I've been gaming for about 20 years now, I regularly study the workings of video games everyday and aim to know everything about the industry and add to it the best I can. Around here I'm known as very negative which may be a positive thing to some people.
It wasn’t too long ago (IMO) that I remember waves of PS2 fanboys, Tinitron TV sets, mini-disc players and the looming threat that one day a PSP could dominate in the handheld space. Sony had the brand recognition, the momentum and the market. Sony’s name had a degree of quality unparalleled in the electronic space and brands so strong they seemed unstoppable. So what stopped them?
In 2004 (from what I can remember), the talk was about the PS2 and its untouchable monopoly, announced PSP on the way about to crush Game Boy Advance, Xbox just got Halo 2, and Gamecube just got nothing. Momentum was clearly on Sony’s side.
Offering an all-in-one premium package, a product philosophy that has proven success with the PS2, seemed like the perfect course moving forward with the PSP and the PS3. But it would seem that things were bound to change.
Eventually, innovative hardware from Nintendo including the Nintendo DS and the Nintendo Wii has proven the point that innovation is what pushes the industry forward and not the “all in one” philosophy.
But does that mean there is no market for Sony then? No way. A good comparison, I think, is when we take a good look at the PSP sales relative to the Nintendo DS. Sure the Nintendo DS sold tons, but just a small fraction in that space still meant big sales in ‘console terms’, right? What the PSP has proven that there is definitively room for the all in one package in the gaming space.
Then there was iPhone and IPod Touch that revolutionized the market by just combining the two philosophies together and just seeped up the whole gaming market… and frankly, I think that was just a happy accident for them. I think just looking at Apple’s portable devices, it should be clear that these things are not only mass market, but innovative and technically ground breaking.
So the way I look at this handheld industry from the video-game-company focused perspective is the following.
Firstly, I already thought that Nintendo would be running into a dead market face first. Nintendo needs to come to terms that only old school Game Boy sales can be expected from the Nintendo 3DS because it doesn’t transcend that market like the Nintendo DS did in 2005. But that’s a whole other story.

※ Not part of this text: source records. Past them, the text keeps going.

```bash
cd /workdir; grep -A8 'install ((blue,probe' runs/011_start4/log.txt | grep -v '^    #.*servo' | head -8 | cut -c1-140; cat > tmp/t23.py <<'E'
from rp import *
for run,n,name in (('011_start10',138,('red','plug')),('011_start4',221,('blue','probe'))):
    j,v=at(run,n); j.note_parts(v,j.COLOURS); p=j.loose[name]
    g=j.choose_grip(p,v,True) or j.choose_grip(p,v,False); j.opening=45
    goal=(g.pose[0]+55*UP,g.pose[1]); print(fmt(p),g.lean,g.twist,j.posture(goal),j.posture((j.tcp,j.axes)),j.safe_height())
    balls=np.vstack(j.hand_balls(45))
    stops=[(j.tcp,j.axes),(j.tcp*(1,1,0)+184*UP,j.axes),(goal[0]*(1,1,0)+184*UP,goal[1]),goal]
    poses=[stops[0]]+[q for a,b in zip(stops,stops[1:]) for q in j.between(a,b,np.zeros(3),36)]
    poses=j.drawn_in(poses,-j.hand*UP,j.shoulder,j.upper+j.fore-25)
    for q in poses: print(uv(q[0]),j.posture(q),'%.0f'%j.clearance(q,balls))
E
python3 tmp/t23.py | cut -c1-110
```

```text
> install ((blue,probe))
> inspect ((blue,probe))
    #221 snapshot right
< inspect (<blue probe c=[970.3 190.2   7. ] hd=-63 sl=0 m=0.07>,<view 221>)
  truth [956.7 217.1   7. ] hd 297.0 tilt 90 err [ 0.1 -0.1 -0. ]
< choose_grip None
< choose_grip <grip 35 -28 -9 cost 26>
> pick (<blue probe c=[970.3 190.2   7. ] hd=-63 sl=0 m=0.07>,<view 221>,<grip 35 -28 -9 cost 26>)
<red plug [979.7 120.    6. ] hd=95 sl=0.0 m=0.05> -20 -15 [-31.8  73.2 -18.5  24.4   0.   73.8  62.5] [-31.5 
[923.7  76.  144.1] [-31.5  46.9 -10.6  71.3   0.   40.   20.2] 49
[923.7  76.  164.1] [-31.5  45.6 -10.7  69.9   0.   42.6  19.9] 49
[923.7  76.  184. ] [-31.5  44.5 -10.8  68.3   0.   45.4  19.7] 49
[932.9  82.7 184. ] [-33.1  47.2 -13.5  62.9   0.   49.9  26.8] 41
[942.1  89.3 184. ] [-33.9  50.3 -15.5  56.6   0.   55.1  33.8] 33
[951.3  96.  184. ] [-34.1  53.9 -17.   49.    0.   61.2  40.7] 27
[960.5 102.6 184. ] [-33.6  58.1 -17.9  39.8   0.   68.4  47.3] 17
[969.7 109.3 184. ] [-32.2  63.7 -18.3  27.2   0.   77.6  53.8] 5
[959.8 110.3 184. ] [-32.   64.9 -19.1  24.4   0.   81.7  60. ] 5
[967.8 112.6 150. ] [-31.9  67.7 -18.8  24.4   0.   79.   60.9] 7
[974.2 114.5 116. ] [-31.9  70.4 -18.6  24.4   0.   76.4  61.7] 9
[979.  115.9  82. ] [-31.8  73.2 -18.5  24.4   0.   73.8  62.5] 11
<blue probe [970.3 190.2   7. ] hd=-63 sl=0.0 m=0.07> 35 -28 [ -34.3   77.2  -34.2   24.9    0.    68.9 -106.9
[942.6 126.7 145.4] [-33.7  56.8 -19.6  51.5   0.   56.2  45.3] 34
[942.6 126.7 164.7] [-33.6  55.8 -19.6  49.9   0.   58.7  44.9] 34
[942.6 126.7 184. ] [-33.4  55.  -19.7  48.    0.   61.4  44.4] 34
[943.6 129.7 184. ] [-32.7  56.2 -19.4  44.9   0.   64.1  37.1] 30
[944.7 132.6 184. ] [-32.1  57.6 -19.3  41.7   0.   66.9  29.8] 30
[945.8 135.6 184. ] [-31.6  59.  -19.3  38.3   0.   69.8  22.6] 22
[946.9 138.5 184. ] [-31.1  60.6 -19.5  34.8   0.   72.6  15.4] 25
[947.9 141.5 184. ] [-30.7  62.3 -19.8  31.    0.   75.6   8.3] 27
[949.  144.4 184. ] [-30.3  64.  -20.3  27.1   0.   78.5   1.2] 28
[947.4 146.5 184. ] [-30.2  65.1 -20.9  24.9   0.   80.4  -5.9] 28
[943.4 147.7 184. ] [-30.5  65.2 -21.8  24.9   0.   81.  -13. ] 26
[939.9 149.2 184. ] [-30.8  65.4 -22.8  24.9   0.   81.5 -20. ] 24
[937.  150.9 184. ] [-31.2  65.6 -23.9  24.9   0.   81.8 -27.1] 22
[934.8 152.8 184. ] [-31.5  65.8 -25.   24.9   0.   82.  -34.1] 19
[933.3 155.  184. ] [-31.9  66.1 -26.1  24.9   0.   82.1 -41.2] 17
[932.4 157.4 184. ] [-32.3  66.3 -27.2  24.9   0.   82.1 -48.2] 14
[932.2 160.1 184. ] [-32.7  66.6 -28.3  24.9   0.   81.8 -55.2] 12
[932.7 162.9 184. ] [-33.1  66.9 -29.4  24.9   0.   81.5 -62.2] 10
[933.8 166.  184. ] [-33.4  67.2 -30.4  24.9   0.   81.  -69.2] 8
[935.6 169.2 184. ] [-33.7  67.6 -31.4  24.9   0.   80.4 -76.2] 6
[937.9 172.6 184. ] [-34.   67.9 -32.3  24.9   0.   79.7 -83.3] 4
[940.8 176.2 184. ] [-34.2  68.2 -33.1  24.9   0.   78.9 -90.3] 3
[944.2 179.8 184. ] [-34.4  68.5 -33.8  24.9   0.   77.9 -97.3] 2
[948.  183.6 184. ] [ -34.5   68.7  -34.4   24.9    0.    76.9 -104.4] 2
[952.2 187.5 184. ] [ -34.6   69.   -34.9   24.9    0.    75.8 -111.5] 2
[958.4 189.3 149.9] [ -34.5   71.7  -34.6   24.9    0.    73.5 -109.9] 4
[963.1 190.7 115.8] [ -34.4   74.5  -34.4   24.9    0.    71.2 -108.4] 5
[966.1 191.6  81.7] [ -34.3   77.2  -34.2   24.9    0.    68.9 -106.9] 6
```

Sony also, saw the decline of the PSP versus the Nintendo DS and decided to just slap on the Nintendo DS features on the Vita it seems, impressing no one. I am sure this all in one approach from a Sony perspective should have at least achieved the PSP mark in their mind or a profitable return at the very least.
I would submit though, that maybe Sony’s philosophy wasn’t really realized with the PS Vita. The thing does everything gaming-wise but I personally believe though that PS Vita doesn’t really do anything that much better than any other tablet or smart-phone, so, is the PS Vita ‘really’ all in one?
What if the Vita had phone radio?
Suddenly this product makes more sense, the appeal is there. PS Vita as it stands really isn’t as valuable as the PSP Go, if you think about it. The Vita doesn’t do gaming better than the 3DS, or playback as good as the Iphone or Ipad. So I recommend on Sony’s behalf to come out with a system that uses the exact spec as the Vita, same price point, the form factor of the PSP Go and the utility/compatibility of Android.
The “Vita SP” would keep all the power house features of its predecessor and combine it with the necessity of a cell phone. This market can actually parallel Nintendo 3DS’ and serve the 14+ consumer that Sony generally has in the past.
What both handheld companies did wrong this year was mistakenly forecast the trend of gaming. This Vita SP idea can really refocus Sony, and deliver a product of premium gaming content and modern utility. A product philosophy that made the PSP so significant last generation, modernized for those same consumer needs.